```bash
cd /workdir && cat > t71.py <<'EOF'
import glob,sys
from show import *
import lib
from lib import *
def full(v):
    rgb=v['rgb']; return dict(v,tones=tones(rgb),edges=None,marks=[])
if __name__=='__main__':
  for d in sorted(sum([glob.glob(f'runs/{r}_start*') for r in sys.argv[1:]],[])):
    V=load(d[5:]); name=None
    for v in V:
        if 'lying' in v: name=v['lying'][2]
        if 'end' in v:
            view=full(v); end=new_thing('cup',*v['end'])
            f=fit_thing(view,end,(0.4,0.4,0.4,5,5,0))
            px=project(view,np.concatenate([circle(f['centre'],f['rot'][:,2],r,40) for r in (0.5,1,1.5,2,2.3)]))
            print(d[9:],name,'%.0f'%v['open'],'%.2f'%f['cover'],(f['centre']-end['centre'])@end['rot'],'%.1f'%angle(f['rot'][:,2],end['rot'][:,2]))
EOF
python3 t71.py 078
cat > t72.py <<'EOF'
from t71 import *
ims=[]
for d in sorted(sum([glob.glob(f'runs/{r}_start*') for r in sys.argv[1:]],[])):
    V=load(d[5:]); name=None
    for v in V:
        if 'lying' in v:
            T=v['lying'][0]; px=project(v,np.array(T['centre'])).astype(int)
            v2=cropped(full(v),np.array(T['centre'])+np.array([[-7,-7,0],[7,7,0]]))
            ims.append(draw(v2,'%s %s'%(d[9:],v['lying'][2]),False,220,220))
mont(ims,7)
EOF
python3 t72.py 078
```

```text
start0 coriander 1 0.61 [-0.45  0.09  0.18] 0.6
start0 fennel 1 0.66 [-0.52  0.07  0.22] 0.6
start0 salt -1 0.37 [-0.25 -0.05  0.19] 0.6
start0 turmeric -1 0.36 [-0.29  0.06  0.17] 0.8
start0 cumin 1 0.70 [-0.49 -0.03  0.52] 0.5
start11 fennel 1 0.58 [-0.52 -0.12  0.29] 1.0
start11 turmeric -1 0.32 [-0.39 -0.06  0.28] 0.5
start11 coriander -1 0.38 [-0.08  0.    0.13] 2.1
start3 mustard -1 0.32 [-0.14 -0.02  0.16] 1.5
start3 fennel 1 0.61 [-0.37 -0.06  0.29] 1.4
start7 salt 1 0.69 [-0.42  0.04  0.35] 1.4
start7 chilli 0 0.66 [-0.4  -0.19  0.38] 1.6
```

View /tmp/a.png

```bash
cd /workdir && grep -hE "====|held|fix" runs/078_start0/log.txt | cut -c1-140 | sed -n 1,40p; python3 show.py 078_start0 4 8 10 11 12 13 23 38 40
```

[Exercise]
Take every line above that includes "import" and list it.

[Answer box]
import glob,sys
from show import *
import lib
from lib import *
from t71 import *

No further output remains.